Promenade theatre demands a number of things: interesting space interestingly used, a cloakroom so the audience can follow the action unencumbered, reasonable brevity, or the chance to perch now and again, a limited audience so that everyone can see, sensitive stewarding – and a good reason for the walkabout. Ellie Jones's production fails to offer most of these things, but it certainly has architecture on its side.

The underground arches of the playhouse drip mournfully, and double as a grim Victorian London. The space is a major character: there is a wonderful moment when you suddenly find yourself in a graveyard.

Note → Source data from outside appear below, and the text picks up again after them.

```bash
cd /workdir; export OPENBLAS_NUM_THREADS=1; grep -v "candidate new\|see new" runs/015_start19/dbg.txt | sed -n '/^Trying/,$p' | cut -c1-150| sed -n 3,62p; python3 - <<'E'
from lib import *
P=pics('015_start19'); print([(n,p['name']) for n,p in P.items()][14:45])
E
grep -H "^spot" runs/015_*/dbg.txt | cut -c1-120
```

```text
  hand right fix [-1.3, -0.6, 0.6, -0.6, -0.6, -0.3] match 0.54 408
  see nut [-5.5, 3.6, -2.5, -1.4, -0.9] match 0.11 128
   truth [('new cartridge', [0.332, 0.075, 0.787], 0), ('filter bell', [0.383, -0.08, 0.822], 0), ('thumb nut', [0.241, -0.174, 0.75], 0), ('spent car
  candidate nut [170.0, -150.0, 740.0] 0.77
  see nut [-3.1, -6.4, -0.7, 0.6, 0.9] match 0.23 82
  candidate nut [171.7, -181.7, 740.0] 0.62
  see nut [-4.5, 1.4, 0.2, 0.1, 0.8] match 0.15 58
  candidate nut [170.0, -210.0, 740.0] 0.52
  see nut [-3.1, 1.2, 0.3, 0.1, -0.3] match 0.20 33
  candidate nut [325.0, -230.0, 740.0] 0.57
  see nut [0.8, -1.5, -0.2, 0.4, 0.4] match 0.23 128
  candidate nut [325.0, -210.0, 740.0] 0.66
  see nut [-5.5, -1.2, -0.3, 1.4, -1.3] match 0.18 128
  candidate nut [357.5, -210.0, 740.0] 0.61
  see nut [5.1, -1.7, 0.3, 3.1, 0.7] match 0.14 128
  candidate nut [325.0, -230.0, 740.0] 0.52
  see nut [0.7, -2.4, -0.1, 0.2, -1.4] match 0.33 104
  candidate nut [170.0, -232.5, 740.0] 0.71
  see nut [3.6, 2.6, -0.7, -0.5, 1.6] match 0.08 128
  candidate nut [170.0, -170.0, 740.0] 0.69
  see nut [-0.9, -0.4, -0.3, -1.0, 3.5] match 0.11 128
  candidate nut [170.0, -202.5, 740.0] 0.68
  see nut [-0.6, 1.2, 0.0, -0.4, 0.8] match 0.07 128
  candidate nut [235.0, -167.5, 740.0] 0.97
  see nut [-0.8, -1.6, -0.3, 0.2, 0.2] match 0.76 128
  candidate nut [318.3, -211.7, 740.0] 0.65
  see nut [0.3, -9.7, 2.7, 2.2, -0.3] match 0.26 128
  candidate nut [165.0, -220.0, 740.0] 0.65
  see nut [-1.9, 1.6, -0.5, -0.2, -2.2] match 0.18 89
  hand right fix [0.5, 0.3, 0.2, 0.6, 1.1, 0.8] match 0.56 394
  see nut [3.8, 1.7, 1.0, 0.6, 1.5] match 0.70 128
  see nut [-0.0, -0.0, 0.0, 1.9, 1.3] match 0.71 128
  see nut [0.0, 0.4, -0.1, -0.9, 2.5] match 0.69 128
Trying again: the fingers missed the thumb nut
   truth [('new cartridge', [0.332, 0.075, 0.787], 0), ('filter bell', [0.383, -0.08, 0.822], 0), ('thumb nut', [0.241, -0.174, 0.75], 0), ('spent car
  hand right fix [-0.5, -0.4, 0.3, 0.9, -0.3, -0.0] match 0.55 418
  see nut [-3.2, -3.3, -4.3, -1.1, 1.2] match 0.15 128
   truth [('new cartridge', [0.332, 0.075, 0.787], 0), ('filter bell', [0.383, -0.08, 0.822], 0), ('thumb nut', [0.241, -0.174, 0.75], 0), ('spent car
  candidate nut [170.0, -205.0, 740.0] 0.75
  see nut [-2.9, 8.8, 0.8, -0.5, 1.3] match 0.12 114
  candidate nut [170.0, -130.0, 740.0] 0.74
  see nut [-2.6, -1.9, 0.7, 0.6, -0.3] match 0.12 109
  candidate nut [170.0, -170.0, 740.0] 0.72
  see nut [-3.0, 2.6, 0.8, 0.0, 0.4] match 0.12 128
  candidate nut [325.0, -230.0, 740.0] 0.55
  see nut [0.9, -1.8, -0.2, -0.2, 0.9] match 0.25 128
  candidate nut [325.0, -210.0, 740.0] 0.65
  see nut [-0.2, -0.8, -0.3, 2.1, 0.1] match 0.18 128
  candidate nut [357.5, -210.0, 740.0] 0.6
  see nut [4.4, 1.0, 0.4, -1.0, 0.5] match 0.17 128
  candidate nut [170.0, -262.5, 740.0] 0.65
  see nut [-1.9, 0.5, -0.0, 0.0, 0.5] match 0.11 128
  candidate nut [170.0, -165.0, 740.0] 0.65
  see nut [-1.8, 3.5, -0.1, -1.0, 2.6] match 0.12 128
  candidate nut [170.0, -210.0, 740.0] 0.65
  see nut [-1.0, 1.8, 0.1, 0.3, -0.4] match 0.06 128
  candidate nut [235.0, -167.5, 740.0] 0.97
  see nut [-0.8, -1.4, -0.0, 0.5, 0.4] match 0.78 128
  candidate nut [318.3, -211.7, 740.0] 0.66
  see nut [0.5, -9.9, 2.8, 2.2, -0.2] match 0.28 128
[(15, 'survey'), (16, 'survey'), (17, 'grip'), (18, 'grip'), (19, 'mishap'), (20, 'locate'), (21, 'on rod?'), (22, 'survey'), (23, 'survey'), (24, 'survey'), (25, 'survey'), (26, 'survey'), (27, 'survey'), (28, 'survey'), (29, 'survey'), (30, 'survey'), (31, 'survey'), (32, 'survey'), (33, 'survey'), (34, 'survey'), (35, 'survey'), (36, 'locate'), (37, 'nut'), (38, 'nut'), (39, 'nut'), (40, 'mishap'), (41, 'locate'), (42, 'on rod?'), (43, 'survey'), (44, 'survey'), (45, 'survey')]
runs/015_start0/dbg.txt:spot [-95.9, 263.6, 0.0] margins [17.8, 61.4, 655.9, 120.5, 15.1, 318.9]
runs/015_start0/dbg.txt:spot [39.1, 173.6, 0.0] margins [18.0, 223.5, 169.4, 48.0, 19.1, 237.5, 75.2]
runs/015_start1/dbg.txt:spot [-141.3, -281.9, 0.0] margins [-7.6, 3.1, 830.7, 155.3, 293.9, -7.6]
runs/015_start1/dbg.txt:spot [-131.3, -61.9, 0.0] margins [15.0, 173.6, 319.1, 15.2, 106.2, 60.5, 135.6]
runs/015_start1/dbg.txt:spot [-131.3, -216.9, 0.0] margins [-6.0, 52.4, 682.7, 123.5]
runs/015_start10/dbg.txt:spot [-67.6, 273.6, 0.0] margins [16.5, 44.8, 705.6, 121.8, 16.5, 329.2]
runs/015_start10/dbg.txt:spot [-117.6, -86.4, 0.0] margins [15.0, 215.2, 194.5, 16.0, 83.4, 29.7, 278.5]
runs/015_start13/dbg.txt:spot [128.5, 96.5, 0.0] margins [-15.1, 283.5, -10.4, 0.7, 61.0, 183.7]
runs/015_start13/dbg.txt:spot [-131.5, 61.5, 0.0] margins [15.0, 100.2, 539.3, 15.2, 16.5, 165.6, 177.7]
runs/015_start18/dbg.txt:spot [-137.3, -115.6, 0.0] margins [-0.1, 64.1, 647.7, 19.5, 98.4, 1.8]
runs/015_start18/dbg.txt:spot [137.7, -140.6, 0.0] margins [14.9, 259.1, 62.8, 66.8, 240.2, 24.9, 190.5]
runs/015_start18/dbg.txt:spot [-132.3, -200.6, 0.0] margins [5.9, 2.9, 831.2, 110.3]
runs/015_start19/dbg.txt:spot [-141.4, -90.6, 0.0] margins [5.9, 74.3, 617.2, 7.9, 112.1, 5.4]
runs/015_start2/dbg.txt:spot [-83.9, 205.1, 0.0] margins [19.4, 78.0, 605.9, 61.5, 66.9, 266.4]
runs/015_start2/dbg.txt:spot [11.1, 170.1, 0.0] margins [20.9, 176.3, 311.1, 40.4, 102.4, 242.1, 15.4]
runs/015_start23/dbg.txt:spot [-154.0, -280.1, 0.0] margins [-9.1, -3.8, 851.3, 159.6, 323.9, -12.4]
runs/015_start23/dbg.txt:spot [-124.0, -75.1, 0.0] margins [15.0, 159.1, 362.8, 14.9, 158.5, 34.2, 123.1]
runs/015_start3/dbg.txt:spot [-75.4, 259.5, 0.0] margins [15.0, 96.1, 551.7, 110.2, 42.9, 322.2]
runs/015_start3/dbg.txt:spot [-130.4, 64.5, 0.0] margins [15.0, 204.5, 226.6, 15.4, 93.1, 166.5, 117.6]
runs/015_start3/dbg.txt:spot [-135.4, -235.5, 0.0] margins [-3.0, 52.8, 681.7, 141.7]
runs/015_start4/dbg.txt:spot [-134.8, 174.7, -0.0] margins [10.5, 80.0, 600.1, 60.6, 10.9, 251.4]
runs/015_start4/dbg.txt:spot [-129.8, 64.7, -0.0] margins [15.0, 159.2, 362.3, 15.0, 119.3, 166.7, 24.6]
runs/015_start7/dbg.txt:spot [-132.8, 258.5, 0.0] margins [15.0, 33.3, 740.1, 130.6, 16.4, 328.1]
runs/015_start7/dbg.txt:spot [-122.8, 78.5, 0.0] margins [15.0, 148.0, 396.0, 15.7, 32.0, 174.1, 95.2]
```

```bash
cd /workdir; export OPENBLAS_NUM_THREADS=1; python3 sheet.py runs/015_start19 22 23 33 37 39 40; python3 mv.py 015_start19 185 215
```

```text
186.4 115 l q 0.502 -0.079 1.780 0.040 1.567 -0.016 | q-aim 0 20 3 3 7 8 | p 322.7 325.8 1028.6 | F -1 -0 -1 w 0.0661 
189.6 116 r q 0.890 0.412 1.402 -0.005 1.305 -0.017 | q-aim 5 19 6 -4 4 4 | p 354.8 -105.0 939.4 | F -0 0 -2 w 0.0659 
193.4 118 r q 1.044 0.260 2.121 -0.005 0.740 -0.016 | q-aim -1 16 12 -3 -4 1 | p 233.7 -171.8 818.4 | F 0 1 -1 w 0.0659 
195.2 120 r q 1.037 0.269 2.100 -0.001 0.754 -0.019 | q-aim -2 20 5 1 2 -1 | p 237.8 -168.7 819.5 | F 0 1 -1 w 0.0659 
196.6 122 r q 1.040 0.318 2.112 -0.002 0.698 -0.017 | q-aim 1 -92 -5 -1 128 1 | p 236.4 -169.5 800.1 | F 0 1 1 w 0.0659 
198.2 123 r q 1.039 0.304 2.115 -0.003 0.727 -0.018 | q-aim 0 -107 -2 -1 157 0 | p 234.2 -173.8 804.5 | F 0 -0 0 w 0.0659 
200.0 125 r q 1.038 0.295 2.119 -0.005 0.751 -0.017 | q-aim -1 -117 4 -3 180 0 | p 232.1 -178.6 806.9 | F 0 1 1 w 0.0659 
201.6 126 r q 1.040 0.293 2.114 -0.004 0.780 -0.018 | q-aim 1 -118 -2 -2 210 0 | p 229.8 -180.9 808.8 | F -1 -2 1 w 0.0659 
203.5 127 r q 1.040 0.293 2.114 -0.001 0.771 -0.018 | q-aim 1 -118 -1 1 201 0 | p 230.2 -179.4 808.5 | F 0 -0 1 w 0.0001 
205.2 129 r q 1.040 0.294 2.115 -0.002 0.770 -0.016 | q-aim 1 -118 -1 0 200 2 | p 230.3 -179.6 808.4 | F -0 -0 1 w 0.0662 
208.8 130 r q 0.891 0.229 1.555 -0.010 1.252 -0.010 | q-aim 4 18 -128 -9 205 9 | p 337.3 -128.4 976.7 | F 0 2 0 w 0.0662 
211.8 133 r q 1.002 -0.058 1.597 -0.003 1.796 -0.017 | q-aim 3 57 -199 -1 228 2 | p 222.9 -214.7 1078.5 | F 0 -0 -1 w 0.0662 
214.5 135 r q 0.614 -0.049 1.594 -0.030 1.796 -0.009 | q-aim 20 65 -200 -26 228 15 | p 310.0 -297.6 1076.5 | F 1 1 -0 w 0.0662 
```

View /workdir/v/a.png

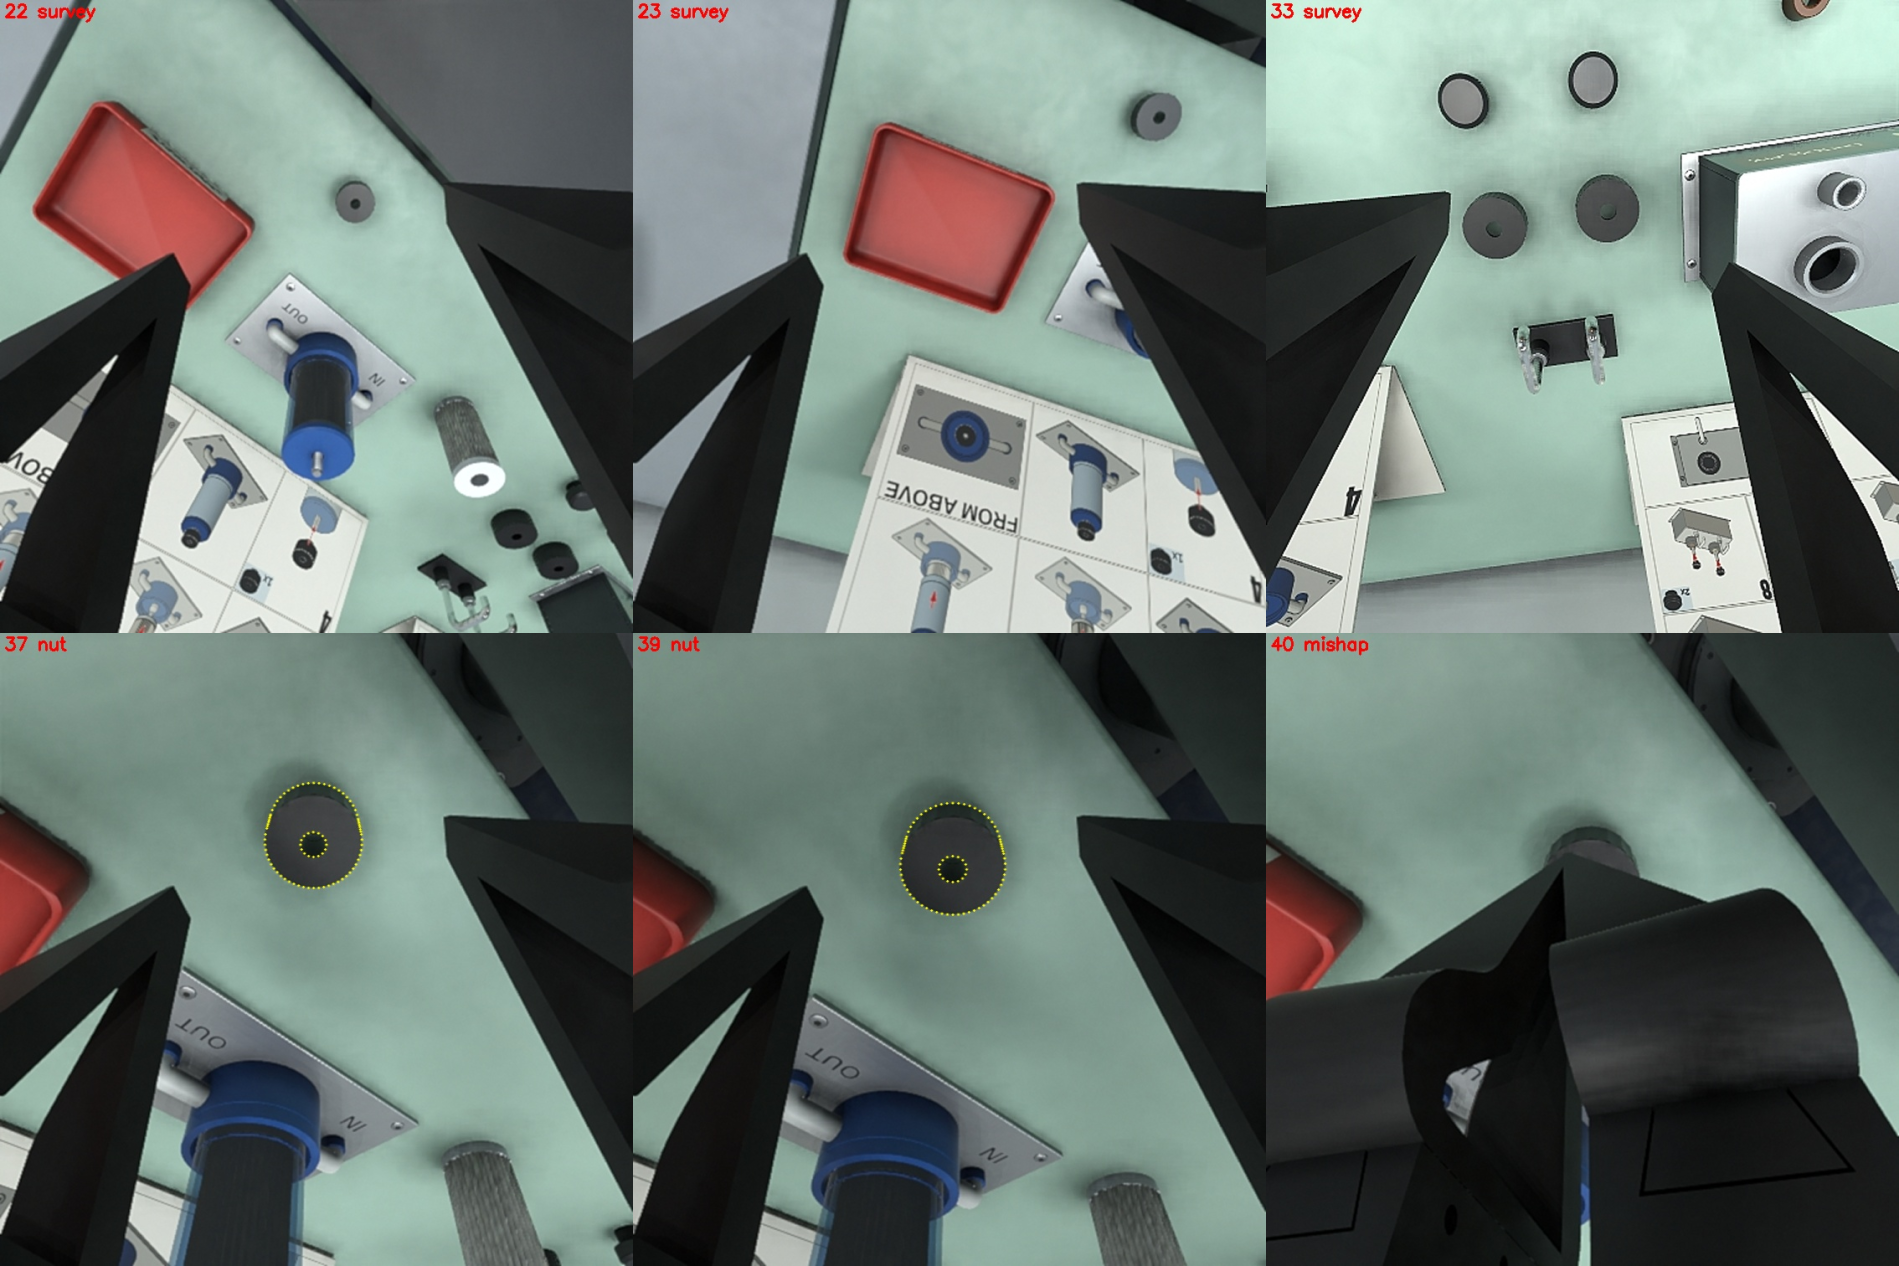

Jones has opted for Neil Bartlett's spare, steely version of Dickens's story, but lends it a festive air with a big community cast. There is an opportunity to dance at the Fezziwigs' party, sit down with the Cratchits for Christmas lunch (the Cratchit children are such charmers that Bob could surely solve his money problems by putting them on the stage) and experience the tick-tock of passing time in Scrooge's freezing office.

With its hand-held lighting it's very atmospheric, but all that tick-tocking and moving from space to space breaks up the action, so it's not always easy to keep a grip on the narrative. Like many Christmas Carols, this one likes to look on the bright side, and David Fielder's cockney, camp Scrooge never feels in need of real redemption. But the whole thing drips (literally, under the arches) with a sense of time and place and could be an unusual festive experience if Jones took more care with the storytelling and upped the pace.